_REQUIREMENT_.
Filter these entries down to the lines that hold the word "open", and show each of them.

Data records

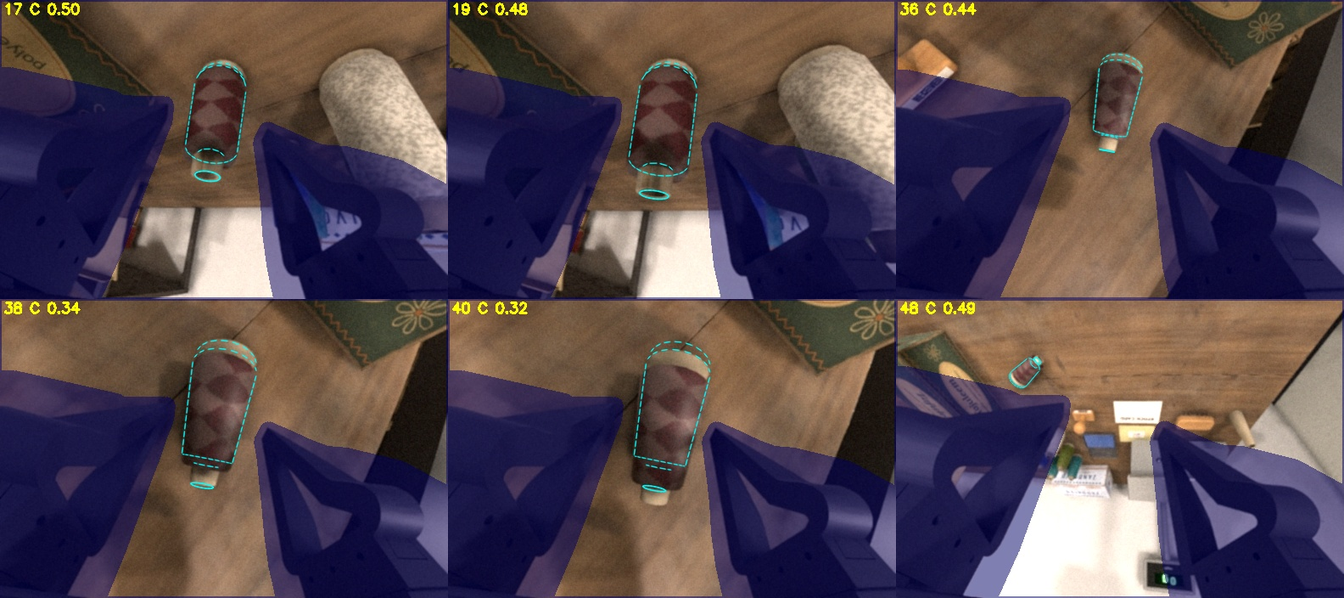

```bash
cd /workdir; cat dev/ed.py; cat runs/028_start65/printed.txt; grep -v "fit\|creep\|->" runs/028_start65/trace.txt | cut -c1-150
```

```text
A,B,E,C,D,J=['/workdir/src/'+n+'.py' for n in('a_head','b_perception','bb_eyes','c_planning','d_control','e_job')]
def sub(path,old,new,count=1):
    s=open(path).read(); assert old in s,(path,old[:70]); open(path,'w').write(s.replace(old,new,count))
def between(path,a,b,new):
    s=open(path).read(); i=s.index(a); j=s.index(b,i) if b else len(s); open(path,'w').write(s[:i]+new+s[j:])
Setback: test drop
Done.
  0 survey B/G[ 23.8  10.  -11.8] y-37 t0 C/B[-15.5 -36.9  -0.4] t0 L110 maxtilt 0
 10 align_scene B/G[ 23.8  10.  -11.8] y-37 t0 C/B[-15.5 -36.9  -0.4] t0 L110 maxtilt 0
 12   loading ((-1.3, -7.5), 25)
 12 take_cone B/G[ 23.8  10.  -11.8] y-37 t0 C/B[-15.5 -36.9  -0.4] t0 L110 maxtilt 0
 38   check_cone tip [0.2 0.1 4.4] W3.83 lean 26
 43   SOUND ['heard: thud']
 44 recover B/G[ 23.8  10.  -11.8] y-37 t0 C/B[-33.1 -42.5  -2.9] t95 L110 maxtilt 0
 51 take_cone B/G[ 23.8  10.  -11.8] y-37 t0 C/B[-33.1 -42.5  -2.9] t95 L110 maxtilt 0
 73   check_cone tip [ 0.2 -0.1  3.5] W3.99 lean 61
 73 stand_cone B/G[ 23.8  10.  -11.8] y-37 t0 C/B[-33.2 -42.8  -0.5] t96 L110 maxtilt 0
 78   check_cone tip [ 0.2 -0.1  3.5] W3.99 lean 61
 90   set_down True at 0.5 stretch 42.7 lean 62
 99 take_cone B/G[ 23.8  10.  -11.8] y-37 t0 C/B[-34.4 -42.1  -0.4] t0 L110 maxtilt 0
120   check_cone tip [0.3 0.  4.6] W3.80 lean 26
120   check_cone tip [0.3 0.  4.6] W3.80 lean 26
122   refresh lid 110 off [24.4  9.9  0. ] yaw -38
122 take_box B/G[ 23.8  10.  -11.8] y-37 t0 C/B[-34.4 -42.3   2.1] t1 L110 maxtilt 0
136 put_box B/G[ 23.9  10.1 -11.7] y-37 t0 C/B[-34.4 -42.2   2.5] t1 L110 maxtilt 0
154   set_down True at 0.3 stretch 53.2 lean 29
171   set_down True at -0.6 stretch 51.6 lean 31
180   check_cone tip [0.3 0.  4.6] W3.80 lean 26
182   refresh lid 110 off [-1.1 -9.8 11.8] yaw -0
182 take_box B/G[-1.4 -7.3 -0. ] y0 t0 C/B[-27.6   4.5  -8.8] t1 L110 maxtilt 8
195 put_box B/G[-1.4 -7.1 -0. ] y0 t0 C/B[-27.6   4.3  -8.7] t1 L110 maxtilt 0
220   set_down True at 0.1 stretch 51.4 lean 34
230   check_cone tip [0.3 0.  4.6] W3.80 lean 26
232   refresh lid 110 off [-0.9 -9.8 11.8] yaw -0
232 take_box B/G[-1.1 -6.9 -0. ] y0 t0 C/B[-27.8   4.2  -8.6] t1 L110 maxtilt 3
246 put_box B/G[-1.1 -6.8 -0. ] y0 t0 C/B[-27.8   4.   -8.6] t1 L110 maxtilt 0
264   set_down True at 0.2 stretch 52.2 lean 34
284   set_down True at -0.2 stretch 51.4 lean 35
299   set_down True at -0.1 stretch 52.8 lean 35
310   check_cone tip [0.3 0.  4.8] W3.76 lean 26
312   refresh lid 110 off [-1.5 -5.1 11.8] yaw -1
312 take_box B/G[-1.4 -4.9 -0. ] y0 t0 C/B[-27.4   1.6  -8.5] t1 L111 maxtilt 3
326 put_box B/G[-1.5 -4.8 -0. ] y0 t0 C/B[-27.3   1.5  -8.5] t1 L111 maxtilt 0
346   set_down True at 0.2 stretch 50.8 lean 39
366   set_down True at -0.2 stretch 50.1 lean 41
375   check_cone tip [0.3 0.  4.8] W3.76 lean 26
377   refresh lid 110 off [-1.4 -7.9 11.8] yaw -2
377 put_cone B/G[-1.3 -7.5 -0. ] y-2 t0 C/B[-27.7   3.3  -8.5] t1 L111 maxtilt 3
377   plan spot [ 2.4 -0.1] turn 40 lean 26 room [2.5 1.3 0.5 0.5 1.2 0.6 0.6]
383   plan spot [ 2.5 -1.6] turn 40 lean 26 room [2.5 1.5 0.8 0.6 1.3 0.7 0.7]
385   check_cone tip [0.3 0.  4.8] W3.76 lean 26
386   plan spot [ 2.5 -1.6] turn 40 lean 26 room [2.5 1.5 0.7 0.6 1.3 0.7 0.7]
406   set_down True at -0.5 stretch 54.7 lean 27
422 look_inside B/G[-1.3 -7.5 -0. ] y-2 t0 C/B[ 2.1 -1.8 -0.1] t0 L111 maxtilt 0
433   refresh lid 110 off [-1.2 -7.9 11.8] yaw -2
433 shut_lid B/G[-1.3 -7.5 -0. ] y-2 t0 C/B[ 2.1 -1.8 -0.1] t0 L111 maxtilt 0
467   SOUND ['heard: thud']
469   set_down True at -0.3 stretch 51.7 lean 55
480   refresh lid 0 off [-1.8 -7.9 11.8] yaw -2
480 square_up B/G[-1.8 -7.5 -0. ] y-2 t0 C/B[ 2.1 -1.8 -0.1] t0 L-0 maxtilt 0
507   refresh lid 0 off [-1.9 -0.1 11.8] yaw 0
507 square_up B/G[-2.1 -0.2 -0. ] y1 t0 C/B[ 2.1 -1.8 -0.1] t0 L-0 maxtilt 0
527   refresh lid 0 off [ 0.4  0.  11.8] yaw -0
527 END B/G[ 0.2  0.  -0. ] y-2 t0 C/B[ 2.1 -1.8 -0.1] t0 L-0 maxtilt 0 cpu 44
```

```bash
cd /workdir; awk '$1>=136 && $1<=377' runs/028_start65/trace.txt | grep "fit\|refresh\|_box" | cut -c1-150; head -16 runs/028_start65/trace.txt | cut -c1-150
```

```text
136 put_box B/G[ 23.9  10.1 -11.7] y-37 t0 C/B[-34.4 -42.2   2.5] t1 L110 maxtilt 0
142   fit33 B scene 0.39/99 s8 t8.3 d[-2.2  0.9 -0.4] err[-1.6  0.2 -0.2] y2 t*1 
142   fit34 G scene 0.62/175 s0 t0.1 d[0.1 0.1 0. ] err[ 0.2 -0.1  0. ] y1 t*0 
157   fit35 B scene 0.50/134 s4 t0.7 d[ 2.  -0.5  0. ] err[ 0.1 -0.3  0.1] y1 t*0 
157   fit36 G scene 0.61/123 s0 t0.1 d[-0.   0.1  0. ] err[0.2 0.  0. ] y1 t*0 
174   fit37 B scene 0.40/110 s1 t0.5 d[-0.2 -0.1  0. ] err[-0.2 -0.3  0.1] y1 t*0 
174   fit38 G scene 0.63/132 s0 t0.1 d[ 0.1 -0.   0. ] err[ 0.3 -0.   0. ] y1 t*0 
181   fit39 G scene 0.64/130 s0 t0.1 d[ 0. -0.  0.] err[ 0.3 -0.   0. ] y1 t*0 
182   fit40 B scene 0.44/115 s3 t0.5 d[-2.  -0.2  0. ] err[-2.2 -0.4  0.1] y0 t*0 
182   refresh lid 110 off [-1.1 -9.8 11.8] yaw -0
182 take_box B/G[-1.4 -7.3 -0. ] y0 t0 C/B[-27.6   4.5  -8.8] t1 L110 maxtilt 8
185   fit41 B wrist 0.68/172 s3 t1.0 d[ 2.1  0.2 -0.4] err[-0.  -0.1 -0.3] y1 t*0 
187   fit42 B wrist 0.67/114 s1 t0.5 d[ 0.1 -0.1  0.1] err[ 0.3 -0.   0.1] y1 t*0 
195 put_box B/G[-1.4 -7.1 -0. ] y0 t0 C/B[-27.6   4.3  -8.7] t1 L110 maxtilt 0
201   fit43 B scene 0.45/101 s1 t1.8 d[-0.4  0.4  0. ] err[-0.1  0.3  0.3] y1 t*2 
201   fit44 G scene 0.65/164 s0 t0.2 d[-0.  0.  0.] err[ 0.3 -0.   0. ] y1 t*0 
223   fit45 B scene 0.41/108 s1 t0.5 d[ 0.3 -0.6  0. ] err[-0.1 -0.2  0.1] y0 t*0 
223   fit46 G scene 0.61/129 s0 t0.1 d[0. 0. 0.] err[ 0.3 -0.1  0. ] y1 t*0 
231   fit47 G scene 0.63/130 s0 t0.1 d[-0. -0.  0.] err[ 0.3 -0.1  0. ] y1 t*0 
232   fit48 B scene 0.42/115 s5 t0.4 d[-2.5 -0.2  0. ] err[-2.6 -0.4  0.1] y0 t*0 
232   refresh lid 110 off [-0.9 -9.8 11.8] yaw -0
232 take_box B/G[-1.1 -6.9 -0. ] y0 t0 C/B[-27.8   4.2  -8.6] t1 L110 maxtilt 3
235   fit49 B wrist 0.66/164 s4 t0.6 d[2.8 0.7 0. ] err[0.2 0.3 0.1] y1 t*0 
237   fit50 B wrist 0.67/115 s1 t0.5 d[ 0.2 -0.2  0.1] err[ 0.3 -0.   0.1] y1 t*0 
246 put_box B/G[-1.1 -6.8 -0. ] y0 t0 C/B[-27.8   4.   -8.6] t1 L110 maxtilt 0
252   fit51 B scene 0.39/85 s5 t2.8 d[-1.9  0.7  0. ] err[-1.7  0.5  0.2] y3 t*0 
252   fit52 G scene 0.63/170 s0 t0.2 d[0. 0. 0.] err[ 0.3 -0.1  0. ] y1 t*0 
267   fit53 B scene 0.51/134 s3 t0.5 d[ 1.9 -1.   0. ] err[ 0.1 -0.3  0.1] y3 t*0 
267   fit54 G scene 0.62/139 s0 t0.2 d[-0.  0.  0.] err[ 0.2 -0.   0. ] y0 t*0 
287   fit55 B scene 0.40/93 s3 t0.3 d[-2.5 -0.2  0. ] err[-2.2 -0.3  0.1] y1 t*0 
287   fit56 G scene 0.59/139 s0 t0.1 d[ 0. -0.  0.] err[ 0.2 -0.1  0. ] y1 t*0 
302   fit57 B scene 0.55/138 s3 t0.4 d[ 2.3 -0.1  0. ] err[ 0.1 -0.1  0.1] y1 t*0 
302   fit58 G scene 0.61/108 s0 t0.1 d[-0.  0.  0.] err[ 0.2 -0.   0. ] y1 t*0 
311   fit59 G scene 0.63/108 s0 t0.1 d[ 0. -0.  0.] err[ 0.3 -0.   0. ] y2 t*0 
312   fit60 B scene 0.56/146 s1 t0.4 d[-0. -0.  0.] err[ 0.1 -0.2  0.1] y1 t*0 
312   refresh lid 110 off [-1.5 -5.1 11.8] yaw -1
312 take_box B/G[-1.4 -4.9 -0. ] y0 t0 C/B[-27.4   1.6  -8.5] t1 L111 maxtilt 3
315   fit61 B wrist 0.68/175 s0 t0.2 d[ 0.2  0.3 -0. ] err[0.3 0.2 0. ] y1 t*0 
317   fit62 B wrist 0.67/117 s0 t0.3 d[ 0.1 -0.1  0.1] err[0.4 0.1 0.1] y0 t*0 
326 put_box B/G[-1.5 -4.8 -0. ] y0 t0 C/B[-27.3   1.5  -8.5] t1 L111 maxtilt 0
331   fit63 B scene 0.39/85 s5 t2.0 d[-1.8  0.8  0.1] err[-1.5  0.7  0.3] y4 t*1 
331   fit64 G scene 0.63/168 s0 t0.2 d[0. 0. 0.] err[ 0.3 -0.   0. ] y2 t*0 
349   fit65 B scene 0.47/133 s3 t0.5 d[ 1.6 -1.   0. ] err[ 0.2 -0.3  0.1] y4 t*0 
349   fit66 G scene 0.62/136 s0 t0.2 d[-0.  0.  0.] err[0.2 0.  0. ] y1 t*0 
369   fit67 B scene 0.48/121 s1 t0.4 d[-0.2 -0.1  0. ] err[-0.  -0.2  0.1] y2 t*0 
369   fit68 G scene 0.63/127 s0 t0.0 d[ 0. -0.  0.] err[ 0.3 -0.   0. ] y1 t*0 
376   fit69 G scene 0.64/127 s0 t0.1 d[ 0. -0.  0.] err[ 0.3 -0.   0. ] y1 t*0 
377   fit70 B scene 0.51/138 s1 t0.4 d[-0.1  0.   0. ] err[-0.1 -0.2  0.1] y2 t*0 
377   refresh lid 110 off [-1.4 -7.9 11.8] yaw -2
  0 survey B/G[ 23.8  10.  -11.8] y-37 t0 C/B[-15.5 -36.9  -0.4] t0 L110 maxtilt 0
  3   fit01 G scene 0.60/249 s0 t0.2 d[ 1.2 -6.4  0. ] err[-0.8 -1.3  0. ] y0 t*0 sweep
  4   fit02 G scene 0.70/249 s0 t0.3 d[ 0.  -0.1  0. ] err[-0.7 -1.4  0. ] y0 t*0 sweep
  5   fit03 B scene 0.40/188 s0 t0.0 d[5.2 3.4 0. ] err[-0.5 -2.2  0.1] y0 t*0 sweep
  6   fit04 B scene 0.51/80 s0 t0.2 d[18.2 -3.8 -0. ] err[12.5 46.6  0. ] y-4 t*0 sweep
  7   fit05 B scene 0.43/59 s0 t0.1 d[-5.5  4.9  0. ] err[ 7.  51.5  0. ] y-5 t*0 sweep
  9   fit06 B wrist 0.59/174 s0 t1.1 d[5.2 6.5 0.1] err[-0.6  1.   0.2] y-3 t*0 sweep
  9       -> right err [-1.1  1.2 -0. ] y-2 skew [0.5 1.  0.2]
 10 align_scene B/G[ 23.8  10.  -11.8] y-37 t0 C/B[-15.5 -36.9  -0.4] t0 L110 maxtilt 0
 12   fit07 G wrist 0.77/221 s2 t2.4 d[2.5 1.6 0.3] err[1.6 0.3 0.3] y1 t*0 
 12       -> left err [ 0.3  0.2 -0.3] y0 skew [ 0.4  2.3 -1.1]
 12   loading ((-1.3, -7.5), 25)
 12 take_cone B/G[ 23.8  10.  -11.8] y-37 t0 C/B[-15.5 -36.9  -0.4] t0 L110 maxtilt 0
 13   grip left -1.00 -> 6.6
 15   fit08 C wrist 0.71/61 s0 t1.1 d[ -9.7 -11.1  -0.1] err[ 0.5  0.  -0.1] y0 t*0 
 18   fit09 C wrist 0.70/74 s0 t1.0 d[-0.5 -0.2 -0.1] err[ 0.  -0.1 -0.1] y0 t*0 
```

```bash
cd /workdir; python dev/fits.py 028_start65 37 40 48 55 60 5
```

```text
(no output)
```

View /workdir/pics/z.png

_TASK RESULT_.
    s=open(path).read(); assert old in s,(path,old[:70]); open(path,'w').write(s.replace(old,new,count))
    s=open(path).read(); i=s.index(a); j=s.index(b,i) if b else len(s); open(path,'w').write(s[:i]+new+s[j:])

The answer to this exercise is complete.